Updated data in Europe shows resistance to commonly used antimicrobials was frequent in Salmonella and Campylobacter isolates from humans. 

The European Food Safety Authority (EFSA) and European Centre for Disease Prevention and Control (ECDC) said findings and trends were consistent with previous years.

When antimicrobial resistance (AMR) occurs in bacteria present in animals and food that cause human infections, it can also compromise the effectiveness of treatment of infectious diseases in people. The ECDC analyzed data on isolates from human cases. Data were provided by the 27 EU member states and Northern Ireland, Iceland, Norway, North Macedonia, and Switzerland.

The report covers 2021 to 2022 AMR monitoring in Salmonella, Campylobacter jejuni, and Campylobacter coli from humans and food-producing animals such as broiler chickens, laying hens and fattening turkeys, fattening pigs, and cattle under one year of age and their meat.

EFSA and ECDC said that while there had been positive results from actions to reduce AMR, continued joint efforts were essential to tackle the threat. 

Salmonella situation
Combined resistance to critically important antimicrobials for human medicine remains very low, except in certain types of Salmonella and Campylobacter coli in some countries.

For Salmonella, resistance to carbapenems was found in isolates from humans but not from food-producing animals. Detection of resistant Salmonella isolates varied based on their animal origins, serovars and reporting countries.

In Salmonella from human cases in 2022, resistance to ampicillin, sulfonamides, and tetracyclines was observed at overall high levels, while resistance to third-generation cephalosporins was at very low to low levels for cefotaxime and ceftazidime.

A moderate occurrence of resistance to ciprofloxacin was observed in human cases in 2022; however, an extremely high proportion of resistant isolates was noted in Salmonella, Kentucky.

Combined resistance to ciprofloxacin and cefotaxime, categorized as the highest priority critically important antimicrobials, was meager in Salmonella isolates from humans. Salmonella Kentucky and Salmonella Infantis from humans had higher levels of combined resistance.
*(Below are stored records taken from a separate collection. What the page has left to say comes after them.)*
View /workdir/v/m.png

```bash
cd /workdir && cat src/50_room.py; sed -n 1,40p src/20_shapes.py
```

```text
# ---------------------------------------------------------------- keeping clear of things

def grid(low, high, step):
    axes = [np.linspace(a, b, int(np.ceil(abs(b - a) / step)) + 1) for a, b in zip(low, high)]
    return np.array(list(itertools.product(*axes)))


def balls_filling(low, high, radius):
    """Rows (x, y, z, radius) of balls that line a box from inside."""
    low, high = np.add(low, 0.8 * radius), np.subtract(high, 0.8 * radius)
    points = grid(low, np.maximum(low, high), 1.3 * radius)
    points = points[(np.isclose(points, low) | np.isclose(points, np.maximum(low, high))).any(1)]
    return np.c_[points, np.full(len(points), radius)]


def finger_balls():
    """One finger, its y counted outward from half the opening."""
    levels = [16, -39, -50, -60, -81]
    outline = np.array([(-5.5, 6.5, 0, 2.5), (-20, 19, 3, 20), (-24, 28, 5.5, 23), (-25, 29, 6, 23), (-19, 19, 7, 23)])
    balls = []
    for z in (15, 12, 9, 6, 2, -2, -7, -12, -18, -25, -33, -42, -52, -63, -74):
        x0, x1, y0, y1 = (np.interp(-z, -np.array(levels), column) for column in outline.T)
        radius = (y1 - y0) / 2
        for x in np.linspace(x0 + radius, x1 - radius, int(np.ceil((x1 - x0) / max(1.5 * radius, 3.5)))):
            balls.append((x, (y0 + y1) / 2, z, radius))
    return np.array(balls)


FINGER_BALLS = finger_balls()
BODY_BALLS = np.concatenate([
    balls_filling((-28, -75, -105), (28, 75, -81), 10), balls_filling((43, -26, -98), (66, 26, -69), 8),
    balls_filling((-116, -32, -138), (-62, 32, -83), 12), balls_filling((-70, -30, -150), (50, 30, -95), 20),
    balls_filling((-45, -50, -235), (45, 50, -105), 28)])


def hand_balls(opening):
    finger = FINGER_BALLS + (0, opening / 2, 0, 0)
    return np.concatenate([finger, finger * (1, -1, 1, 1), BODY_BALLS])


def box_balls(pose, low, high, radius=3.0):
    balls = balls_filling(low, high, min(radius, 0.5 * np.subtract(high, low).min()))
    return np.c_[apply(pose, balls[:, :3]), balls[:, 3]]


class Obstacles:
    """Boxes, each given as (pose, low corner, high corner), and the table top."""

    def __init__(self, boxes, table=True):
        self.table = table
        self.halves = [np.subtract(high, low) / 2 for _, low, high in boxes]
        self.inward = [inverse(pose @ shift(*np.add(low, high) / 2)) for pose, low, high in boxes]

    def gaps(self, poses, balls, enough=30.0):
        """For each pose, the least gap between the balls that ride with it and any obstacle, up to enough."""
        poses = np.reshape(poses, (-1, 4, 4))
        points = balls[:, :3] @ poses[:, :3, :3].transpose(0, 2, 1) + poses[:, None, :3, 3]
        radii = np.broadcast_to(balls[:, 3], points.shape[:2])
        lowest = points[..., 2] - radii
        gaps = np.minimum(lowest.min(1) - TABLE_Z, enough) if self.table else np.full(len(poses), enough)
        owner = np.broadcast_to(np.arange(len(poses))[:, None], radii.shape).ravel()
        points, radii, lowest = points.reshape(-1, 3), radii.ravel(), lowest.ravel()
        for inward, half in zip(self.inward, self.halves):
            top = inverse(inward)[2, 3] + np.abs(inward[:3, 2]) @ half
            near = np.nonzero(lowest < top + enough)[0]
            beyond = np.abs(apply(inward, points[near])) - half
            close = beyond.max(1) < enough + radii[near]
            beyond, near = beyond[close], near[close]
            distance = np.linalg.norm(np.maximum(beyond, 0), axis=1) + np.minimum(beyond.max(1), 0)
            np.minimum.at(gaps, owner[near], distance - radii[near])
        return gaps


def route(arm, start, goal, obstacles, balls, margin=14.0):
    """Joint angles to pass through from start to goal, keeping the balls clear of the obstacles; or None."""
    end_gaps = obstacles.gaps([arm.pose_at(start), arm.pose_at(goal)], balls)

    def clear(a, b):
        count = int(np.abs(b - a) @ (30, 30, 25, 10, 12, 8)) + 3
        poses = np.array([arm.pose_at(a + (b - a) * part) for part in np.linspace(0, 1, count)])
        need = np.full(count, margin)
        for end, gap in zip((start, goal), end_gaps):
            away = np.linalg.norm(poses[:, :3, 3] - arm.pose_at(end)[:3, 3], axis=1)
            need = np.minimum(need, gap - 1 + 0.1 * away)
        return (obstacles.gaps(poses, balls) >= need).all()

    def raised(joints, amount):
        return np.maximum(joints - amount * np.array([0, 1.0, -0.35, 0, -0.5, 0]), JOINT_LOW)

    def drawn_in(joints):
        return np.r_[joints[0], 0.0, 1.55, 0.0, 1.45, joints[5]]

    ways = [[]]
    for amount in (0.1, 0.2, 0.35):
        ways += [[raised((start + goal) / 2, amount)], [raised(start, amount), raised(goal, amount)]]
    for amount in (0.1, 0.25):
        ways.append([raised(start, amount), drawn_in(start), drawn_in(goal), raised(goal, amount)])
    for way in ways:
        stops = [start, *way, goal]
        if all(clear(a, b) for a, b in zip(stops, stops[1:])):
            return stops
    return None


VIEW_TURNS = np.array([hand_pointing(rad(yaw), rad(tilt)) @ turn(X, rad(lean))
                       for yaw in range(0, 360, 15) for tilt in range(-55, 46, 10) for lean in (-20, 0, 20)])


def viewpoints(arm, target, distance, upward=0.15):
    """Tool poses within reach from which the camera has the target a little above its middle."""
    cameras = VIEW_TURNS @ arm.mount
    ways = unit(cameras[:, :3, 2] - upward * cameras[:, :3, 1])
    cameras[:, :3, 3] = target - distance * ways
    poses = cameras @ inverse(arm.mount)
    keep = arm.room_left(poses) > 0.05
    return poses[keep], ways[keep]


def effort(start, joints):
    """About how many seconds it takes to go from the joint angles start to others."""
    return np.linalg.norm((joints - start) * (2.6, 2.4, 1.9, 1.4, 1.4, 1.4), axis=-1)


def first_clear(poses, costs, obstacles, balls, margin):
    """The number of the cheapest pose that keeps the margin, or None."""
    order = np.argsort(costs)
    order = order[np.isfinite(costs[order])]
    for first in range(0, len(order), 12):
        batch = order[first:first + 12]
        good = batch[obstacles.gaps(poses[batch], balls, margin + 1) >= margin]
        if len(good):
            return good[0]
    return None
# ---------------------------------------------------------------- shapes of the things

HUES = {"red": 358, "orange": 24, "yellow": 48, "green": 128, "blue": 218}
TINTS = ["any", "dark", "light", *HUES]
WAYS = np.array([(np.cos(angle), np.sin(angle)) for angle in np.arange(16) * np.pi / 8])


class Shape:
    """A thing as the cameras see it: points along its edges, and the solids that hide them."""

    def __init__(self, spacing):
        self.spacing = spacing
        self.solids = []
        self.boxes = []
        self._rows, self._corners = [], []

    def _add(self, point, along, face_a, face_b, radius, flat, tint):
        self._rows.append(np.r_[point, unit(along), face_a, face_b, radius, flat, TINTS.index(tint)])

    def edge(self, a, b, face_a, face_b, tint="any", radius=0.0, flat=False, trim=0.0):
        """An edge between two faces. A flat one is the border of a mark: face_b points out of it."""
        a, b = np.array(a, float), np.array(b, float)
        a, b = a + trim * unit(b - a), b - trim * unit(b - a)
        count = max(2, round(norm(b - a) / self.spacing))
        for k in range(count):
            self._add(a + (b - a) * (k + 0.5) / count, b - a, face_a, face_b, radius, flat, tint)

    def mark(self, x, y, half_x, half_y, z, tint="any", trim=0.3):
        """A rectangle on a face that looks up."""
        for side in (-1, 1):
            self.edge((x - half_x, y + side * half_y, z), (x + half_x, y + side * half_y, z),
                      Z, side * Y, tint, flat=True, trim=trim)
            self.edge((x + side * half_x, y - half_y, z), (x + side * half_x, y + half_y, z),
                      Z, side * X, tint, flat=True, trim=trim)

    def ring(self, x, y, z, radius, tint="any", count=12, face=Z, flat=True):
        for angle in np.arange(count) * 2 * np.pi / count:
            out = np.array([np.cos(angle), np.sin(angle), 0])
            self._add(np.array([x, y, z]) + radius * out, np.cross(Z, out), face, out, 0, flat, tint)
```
Multidrug resistance (MDR) was overall high for Salmonella reported in humans in the EU, ranging from low levels for Salmonella Enteritidis to very high among Salmonella Kentucky and monophasic Salmonella Typhimurium.

Campylobacter findings
Data from 2021 to 2022 from Campylobacter jejuni and Campylobacter coli from human and animal origins showed high levels of resistance to fluoroquinolones. The report said they can no longer be recommended to treat Campylobacter infections in humans.

Resistance to erythromycin, representing the macrolide class, a critically important antimicrobial for treating human Campylobacter infections, was detected at shallow levels in Campylobacter jejuni from humans. However, higher resistance levels were found in Campylobacter coli isolates from people. Resistance to tetracycline was high in Campylobacter jejuni and extremely high in Campylobacter coli from humans.

Combined resistance to ciprofloxacin and erythromycin in Campylobacter is highly relevant to public health. Resistance to these antimicrobials was lower in Campylobacter jejuni isolates than in Campylobacter coli isolates from humans.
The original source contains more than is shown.